Effective performance tuning begins with identifying the root cause and pinpointing the layer where the bottleneck occurs, followed by selecting targeted optimization strategies.

The analysis roadmap is as follows:

Dimensions of bottleneck analysis

  • For server performance issues, you need to focus on hardware metrics such as CPU, memory, disk I/O, and BIOS configurations. You can identify bottlenecks by analyzing the collected data.
  • For network problems, binding NIC interrupts to cores can significantly improve the network performance.

Key points for Hive optimization

Hive performance is affected by query plans and Tez task execution. During the optimization, you need to analyze both the HiveServer run logs and GC logs. The HiveServer log path is /var/log/hive on the HiveServer node.
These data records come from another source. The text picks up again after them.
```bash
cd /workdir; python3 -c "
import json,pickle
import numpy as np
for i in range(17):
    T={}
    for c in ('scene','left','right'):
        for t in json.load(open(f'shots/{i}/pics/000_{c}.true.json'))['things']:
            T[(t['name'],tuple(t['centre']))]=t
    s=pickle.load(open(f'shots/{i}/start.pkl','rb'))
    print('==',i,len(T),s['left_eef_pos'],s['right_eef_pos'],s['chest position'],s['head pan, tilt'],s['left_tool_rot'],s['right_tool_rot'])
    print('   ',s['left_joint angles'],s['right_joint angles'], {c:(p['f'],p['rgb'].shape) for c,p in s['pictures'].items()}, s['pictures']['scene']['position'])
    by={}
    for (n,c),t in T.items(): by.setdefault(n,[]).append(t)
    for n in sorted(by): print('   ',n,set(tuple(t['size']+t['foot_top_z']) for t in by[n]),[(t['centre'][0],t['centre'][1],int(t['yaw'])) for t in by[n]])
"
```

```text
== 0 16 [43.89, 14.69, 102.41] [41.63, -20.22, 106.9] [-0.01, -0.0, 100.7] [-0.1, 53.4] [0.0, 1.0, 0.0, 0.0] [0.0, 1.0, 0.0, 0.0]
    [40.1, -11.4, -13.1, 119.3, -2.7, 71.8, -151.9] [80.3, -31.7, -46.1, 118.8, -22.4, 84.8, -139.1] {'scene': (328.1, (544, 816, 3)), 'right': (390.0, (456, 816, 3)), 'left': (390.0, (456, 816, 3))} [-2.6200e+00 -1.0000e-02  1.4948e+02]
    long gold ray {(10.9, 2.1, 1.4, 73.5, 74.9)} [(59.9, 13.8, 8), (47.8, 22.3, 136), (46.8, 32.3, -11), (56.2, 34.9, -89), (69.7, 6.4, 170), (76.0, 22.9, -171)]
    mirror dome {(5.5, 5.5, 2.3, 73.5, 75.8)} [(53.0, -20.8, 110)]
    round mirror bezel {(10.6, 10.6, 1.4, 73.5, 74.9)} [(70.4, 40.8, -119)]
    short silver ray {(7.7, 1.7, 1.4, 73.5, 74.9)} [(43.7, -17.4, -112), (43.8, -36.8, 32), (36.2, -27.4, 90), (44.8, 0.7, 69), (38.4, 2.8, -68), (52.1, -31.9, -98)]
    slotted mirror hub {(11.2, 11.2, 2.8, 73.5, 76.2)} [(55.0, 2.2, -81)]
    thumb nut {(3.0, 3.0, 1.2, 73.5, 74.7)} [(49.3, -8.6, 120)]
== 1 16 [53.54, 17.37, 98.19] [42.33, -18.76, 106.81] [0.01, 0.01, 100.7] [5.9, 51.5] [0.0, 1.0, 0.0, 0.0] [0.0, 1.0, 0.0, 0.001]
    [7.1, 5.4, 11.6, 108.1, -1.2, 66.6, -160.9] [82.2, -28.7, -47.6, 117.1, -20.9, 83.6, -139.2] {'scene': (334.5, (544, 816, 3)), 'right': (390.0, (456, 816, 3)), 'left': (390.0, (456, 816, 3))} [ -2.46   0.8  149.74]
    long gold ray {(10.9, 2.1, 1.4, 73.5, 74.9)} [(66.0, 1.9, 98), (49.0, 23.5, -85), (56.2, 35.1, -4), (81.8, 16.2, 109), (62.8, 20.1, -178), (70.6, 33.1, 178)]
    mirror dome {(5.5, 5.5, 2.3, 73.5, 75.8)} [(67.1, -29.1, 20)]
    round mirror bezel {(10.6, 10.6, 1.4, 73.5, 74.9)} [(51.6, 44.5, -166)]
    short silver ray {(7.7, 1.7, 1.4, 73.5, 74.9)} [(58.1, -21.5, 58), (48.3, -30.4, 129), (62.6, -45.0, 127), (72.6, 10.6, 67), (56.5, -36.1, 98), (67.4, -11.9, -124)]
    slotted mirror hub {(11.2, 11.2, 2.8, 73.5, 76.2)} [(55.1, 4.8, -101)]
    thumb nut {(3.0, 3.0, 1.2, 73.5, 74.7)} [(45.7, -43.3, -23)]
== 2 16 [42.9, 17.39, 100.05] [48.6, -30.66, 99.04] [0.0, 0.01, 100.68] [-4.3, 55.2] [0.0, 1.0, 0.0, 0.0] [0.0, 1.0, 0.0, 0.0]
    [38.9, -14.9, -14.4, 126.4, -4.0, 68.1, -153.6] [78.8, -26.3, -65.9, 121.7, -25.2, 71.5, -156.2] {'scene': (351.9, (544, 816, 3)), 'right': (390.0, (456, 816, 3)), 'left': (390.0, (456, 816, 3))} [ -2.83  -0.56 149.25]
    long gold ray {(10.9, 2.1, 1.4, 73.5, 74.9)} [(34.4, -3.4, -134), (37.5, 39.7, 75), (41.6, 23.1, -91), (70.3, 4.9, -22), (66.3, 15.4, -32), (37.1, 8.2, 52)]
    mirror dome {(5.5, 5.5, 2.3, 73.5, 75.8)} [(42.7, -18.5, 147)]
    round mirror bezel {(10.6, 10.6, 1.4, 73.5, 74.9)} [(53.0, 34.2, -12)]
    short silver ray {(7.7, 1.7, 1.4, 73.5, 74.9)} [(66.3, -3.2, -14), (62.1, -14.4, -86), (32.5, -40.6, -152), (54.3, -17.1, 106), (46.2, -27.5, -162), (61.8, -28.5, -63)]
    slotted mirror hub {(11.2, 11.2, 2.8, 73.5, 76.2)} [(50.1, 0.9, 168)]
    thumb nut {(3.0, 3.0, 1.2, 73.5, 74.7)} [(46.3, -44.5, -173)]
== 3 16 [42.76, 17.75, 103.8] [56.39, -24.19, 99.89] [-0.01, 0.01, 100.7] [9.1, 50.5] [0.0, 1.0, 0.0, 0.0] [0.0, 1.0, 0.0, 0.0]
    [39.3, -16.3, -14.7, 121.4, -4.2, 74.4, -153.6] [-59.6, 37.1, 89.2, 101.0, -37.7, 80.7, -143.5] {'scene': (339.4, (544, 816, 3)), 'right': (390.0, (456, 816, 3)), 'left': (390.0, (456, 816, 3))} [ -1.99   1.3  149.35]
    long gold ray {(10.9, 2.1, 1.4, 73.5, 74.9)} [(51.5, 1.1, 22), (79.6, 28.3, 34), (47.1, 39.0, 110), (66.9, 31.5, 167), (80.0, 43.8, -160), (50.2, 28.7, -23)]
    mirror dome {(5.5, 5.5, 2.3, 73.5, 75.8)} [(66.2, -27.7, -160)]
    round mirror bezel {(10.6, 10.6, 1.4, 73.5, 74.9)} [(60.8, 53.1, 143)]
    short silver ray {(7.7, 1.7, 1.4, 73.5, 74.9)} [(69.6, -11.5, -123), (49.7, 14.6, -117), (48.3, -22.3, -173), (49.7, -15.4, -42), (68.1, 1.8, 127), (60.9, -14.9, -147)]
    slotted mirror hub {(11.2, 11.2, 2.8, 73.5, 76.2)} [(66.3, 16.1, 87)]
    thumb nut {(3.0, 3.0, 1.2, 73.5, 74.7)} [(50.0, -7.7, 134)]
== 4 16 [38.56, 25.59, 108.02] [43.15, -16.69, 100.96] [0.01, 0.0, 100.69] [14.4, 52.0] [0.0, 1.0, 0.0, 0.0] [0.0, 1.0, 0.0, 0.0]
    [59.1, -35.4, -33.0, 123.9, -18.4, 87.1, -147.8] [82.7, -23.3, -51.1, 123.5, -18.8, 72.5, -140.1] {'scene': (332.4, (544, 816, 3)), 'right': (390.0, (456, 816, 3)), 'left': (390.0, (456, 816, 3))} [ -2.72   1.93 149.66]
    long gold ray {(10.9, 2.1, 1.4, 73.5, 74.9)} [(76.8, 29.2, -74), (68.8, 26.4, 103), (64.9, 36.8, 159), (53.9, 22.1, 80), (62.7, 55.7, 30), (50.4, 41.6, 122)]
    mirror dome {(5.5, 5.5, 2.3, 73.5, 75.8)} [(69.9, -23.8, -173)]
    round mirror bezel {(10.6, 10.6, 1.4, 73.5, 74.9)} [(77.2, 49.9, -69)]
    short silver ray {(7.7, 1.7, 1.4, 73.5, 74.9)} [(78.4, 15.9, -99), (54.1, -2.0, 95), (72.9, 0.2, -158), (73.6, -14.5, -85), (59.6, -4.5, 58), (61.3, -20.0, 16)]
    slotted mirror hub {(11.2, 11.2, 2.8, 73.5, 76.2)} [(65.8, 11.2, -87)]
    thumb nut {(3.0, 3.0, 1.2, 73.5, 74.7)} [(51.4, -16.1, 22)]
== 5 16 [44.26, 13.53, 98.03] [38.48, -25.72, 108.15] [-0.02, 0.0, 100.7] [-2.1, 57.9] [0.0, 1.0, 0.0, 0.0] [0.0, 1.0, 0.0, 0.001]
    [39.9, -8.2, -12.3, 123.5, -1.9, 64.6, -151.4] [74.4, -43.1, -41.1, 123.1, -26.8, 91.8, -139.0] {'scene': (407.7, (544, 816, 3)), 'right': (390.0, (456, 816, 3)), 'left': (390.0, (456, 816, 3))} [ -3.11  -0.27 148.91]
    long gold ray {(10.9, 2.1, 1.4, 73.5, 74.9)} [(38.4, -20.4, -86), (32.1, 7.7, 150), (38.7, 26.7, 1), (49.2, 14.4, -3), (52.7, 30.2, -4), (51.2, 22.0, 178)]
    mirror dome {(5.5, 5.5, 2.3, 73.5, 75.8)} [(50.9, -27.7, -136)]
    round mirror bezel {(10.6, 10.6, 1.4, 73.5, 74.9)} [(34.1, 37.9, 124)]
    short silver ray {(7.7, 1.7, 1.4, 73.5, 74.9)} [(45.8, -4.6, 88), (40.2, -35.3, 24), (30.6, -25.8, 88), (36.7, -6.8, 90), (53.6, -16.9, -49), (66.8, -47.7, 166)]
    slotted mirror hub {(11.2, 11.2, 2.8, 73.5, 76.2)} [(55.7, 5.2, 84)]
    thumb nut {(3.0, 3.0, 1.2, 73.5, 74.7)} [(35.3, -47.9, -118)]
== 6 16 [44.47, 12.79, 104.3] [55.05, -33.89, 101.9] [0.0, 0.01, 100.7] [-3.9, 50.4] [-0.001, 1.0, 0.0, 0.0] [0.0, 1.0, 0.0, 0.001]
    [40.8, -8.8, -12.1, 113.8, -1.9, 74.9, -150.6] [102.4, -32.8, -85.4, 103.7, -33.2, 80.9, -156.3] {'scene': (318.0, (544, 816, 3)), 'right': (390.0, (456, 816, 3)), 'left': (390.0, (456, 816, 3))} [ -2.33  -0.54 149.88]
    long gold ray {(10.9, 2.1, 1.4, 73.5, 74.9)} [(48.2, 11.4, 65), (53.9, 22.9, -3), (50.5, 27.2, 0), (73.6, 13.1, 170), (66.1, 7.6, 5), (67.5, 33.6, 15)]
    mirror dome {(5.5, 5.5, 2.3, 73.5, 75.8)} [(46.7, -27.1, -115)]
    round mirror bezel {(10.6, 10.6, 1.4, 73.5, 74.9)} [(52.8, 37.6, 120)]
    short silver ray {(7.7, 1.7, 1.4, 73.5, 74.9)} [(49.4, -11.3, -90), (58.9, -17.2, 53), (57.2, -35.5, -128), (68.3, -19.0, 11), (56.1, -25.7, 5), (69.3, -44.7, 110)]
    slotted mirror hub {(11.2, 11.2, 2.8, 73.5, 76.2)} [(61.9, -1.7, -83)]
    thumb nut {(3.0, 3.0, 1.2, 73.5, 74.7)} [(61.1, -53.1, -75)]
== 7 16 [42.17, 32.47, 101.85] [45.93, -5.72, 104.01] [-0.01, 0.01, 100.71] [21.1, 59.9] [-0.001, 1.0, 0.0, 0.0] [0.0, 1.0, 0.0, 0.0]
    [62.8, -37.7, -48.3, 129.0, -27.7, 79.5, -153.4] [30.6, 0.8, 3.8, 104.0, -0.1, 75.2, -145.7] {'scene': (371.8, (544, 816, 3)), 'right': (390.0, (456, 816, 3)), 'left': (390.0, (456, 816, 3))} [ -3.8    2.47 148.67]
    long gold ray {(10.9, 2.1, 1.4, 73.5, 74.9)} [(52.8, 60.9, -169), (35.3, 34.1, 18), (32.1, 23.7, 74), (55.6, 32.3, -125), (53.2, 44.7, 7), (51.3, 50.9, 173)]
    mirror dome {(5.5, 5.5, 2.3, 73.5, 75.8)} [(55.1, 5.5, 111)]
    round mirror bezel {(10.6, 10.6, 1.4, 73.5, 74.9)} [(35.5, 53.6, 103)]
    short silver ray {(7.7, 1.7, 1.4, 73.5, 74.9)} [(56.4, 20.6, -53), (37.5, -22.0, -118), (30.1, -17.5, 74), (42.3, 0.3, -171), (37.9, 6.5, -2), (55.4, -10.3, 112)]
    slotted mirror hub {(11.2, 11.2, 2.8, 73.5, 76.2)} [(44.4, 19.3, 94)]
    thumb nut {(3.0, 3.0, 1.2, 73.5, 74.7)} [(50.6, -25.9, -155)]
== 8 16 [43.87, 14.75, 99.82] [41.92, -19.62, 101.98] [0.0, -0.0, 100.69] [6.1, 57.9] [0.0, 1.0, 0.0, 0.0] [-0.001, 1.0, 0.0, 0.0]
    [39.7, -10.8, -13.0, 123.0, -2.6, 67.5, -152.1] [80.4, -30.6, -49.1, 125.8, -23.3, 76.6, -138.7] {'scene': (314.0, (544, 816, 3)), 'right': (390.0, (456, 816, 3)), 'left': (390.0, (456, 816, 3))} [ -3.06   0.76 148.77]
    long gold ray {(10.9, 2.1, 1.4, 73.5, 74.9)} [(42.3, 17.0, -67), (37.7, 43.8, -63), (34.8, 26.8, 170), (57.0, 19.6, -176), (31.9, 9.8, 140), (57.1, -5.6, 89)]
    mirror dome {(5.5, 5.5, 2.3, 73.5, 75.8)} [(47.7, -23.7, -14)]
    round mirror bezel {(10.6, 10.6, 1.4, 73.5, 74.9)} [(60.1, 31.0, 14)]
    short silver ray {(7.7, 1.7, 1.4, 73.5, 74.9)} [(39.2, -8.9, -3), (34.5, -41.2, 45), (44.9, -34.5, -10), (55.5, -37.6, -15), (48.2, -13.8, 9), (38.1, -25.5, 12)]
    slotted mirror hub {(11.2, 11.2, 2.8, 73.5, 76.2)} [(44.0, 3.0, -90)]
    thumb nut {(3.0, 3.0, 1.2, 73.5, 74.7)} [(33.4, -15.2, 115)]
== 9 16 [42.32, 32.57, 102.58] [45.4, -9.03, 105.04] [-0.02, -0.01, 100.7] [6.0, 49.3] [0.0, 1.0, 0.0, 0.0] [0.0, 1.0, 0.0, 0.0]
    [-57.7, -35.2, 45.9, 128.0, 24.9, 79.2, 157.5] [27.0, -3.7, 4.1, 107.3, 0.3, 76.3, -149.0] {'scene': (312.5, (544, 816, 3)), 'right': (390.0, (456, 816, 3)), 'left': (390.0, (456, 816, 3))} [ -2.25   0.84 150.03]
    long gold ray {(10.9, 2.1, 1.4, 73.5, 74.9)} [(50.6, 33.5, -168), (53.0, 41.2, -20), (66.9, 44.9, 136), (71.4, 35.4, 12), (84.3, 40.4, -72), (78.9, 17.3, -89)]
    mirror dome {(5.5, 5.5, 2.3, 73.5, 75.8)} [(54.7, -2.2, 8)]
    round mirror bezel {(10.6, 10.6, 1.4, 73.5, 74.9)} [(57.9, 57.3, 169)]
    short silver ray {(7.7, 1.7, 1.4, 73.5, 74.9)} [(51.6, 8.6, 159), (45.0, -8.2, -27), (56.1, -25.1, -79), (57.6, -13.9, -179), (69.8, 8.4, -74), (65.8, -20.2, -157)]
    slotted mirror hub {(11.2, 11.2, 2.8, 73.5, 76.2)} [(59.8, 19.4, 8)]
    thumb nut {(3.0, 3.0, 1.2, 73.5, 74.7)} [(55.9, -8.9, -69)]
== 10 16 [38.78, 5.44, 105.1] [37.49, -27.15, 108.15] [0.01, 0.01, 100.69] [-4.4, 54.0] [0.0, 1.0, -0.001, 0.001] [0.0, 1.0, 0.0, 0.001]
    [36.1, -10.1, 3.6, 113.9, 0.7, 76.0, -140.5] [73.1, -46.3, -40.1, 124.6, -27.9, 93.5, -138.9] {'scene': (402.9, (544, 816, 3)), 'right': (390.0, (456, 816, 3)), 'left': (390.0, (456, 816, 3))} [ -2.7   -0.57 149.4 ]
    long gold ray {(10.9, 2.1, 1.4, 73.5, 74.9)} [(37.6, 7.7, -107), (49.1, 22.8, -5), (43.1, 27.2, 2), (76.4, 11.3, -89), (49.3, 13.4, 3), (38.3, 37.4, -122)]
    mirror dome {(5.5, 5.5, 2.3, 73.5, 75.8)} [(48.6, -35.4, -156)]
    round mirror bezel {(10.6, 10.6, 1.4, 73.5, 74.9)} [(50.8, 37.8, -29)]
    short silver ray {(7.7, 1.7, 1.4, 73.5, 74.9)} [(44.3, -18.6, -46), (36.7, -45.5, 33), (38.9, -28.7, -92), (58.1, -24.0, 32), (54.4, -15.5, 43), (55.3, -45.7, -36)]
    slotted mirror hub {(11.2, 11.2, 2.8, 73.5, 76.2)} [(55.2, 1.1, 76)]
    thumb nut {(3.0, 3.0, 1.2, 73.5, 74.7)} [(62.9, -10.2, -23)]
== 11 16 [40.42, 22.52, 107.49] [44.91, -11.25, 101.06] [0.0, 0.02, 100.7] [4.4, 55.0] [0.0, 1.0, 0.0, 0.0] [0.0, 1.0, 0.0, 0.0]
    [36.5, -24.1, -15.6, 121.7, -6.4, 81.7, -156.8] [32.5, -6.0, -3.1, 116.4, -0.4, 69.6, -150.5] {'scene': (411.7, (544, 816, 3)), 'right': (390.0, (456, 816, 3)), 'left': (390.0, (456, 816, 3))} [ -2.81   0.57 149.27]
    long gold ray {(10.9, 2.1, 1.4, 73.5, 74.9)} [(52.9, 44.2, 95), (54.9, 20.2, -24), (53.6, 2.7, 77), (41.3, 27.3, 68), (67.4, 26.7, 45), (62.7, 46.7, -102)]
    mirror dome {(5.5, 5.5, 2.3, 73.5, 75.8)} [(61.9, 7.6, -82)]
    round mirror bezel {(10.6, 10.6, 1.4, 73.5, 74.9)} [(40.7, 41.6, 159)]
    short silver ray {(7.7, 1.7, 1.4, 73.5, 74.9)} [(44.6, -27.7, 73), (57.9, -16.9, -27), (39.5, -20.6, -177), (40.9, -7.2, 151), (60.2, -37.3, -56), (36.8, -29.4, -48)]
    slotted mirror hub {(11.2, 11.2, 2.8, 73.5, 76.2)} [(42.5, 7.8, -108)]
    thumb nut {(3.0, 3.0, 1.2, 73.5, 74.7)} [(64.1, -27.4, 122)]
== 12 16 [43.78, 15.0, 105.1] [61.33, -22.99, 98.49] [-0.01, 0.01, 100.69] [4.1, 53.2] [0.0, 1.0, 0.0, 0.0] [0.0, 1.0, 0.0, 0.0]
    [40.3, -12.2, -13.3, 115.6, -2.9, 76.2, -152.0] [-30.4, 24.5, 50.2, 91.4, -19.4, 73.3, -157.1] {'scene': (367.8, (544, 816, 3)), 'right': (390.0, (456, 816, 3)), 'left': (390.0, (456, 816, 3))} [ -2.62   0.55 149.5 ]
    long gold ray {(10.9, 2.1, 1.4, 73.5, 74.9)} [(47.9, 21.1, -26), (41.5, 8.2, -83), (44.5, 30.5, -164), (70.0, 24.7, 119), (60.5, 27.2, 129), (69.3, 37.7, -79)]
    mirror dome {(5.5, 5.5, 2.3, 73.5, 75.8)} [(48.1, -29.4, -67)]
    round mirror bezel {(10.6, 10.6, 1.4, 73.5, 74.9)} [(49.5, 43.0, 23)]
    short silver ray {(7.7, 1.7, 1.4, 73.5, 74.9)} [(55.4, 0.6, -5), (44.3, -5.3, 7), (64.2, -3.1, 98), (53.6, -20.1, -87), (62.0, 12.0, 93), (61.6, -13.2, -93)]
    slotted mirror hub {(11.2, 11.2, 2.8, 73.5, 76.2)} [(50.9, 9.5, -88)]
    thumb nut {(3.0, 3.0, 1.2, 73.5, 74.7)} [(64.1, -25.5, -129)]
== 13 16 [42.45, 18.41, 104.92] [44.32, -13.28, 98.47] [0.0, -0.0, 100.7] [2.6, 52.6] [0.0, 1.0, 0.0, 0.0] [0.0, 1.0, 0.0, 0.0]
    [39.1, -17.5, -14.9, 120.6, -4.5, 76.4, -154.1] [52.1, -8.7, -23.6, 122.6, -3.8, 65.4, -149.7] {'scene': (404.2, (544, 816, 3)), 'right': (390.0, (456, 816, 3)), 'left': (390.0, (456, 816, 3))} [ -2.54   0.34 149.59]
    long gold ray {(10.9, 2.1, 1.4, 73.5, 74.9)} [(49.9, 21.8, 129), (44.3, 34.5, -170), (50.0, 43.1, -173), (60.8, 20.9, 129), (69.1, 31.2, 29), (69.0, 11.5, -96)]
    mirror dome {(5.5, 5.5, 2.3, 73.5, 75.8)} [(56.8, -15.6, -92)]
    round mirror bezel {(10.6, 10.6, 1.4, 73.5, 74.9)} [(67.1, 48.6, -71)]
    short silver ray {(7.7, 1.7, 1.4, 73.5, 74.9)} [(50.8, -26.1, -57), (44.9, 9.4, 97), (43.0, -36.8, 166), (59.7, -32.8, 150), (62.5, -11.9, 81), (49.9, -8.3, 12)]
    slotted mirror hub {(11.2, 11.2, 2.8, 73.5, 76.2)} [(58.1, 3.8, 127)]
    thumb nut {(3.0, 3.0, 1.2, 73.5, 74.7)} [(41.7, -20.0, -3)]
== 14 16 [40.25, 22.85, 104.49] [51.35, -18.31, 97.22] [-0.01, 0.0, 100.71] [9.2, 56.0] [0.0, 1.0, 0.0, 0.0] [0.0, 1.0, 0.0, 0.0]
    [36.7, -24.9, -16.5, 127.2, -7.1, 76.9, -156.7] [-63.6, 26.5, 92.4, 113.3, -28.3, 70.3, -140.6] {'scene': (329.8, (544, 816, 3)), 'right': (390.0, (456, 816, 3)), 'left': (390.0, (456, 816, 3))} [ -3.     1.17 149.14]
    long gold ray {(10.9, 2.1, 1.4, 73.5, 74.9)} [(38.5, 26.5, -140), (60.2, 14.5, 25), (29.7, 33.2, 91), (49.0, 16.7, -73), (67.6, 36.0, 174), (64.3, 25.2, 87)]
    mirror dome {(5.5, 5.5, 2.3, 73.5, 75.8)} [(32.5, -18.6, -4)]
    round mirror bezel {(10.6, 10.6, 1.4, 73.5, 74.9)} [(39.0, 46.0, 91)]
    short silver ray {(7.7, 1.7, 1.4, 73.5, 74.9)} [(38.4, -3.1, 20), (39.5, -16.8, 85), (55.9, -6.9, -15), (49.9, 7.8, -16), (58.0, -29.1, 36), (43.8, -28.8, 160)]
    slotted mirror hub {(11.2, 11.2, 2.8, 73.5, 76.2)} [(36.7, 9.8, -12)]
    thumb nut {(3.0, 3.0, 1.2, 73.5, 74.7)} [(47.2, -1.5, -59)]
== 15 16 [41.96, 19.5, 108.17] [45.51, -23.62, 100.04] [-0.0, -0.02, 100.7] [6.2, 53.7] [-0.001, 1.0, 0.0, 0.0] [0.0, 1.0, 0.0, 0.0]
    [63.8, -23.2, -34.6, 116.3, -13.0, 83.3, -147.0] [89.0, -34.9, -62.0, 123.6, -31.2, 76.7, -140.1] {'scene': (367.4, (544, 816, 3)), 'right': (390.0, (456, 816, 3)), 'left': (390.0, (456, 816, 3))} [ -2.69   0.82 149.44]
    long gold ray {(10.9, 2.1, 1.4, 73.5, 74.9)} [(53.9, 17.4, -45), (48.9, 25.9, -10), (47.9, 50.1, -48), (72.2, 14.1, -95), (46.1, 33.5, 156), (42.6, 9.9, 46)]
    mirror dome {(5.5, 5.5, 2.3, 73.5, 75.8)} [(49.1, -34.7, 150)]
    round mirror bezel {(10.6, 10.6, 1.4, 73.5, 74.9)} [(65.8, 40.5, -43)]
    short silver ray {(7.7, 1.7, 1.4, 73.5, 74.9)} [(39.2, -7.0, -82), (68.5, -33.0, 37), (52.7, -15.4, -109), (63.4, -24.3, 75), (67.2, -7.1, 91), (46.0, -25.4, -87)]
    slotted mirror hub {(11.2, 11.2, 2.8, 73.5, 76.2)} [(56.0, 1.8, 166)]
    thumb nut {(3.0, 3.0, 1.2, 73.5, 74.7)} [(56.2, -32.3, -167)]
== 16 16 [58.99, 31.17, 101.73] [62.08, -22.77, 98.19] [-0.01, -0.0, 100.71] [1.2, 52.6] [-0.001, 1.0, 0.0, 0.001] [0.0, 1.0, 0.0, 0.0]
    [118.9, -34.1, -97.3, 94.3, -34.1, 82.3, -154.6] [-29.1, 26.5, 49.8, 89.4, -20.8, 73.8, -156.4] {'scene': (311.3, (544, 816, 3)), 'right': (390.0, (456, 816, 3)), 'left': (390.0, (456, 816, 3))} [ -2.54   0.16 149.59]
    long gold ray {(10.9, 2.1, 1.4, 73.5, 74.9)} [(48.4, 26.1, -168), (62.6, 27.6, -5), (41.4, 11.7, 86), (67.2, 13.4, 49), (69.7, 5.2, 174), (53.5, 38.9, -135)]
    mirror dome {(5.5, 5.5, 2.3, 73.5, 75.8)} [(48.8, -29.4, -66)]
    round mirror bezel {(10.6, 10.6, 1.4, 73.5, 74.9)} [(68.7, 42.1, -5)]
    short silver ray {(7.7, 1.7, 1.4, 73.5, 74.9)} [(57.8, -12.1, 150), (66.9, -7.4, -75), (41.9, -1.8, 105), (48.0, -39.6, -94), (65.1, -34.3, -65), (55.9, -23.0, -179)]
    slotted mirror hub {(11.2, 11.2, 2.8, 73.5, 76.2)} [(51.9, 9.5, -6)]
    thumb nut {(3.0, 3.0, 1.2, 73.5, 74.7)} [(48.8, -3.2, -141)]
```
Table 1 describes the key logs.

Table 1 Key log files

File

Description

hiveserver2.log

HiveServer run log

hiveserver2-gc-2019-12-30_22-27-02.log.0.current

HiveServer GC log

Hive optimization procedure

  1. Analyze the tables and files to be processed by SQL. Collect statistics on the number of files, data volume, number of records, file format, and compression format of the tables to be processed. Check whether there are more suitable file storage formats and compression formats, whether partitions or buckets can be used, and whether a large number of small files need to be merged before the executing the map task. If optimization is possible, proceed accordingly.
    1. Determine a more appropriate file storage format.

      In the current TPC Benchmark DS (TPC-DS) test, the ORC file storage format is used, which provides the optimal performance. This storage format is recommended.

    2. Determine a more appropriate compression format.

      In the current TPC-DS test, the Snappy data compression format is used in the map/reduce phase. This compression format provides optimal test performance currently. Therefore, this compression format is recommended.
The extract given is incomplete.